Sensible à l'extrême, intelligente, sensuelle, drôle et tellement éprise de vivre, de percer le mystère de sa propre existence, telle est cette Etty Hillesum qui se présente à nous dans son journal. Elle l'écrit en 1942 à Amsterdam, elle, la jeune juive qui se savait promise à la mort, et il nous parvient aujourd'hui incroyablement moderne, véritable hymne à la vie et à la liberté. " La grande prise de conscience " et le travail incessant de l'âme qu'elle entreprend cette année-là, non sans douleur, est celui d'une artiste. Rien ne lui échappe parce que tout lui importe : la couleur du jasmin, la souffrance de son peuple, l'absurdité de la haine, le regard de l'homme aimé. Elle meurt à Auschwitz en novembre 1943.

La simple lecture aurait suffi, les mots d'Etty Hillesum ont un tel pouvoir, à vous rendre jaloux : limpides, aiguisés, provocants ils savent vous trouver là où vous pensiez être seul. Clarté pour exprimer le plus sombre à l'intérieur d'elle-même comme au dehors, vérité pour traquer la vie partout et chasser toute forme d'inertie : « Hier, j'ai essayé de regarder au fond des yeux la souffrance de l'humanité ». - samedi 14 juin 1941. Mais pour Etty, ce ne sont pas que des mots, c'est sa chair qu'elle a déchirée et distribuée à tous vents pour qu'au-delà de l'horreur, espérer soit encore permis.
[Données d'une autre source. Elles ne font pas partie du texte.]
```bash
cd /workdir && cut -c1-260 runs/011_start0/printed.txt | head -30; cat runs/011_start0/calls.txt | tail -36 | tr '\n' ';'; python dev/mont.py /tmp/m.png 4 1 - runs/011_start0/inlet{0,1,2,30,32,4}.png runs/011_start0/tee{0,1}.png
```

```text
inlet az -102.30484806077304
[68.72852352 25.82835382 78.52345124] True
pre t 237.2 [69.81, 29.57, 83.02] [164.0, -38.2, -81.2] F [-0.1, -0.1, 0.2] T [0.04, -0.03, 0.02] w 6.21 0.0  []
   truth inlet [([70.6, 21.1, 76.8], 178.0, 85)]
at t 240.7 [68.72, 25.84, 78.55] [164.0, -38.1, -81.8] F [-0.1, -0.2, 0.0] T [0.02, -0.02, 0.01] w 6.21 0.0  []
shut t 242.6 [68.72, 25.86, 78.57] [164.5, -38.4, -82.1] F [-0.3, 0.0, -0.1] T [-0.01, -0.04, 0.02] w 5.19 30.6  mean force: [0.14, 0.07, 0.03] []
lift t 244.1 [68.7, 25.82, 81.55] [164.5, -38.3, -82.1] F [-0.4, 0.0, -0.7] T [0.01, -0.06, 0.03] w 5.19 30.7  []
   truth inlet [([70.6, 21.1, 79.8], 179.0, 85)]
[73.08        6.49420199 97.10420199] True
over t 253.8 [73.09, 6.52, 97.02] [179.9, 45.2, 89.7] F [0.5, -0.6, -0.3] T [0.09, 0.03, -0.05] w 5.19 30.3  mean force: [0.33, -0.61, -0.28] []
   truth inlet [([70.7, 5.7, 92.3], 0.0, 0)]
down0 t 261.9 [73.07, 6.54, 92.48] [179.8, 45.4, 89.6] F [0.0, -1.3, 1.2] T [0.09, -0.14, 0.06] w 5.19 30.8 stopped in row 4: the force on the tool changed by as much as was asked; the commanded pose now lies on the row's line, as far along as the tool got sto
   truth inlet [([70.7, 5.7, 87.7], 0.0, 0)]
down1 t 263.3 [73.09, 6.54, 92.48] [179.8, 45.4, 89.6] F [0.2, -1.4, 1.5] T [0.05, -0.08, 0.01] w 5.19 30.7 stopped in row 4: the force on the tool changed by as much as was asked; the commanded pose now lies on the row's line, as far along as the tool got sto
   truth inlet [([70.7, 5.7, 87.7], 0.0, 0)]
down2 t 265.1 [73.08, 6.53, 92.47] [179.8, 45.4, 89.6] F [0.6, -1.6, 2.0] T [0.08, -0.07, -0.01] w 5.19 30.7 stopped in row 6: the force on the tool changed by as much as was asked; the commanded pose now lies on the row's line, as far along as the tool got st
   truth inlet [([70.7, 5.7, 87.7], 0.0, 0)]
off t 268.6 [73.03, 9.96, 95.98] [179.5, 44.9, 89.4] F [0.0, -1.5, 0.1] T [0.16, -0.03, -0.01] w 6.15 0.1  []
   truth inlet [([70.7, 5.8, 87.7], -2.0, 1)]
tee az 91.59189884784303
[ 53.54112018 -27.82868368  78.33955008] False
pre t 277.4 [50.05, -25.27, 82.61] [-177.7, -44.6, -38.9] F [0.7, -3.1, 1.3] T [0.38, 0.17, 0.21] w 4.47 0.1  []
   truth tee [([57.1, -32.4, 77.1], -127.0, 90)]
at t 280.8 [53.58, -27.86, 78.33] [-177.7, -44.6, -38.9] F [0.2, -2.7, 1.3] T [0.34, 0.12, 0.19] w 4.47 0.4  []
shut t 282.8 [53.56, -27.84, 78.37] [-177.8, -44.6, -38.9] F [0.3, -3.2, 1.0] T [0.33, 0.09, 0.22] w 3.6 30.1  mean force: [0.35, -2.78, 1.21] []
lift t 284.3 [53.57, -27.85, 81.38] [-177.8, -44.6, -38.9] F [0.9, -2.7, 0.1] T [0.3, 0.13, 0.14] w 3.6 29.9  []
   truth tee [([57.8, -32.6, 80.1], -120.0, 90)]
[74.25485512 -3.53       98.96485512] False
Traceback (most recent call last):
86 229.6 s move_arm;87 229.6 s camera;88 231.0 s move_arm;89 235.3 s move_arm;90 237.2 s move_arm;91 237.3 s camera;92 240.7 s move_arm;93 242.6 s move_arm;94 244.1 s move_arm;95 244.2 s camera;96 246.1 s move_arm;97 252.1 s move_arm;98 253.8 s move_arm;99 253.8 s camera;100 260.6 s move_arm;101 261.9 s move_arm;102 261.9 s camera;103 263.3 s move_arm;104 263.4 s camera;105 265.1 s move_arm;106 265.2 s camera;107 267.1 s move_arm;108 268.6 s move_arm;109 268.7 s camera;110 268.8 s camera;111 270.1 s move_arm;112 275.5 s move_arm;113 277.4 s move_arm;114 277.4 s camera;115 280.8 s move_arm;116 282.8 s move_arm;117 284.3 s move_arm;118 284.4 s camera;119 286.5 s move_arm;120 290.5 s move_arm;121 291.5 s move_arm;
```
Alors, la lecture ne suffit plus : le risque s'impose : lui donner ce qu'elle attend, avec ses mots, bien sûr, mais avec des couleurs, des musiques, des lumières, des corps livrés... sans oublier cet humour dont seuls les juifs ont le secret !

La parole, tirée exclusivement du journal d'Etty est citée et interprétée par Sophie-Iris Aguettant et Cécile Maudet. Ce choix d'un travail à deux permet de respecter la mémoire encore fraîche d'Etty Hillesum, en évitant de la personnifier tout en donnant la complexité et la richesse de sa personnalité.
La musique originale est créée et interprétée en direct par Colin Pip Dixon au violon et Eveline Causse au violoncelle et à l'accordéon diatonique.
L'image : Flore Angèle tantôt avec le pinceau, tantôt avec le fusain, voire son appareil photographique, plonge le spectateur dans les climats extérieurs et interieurs que traverse Etty, au moyen d'un montage diapositives.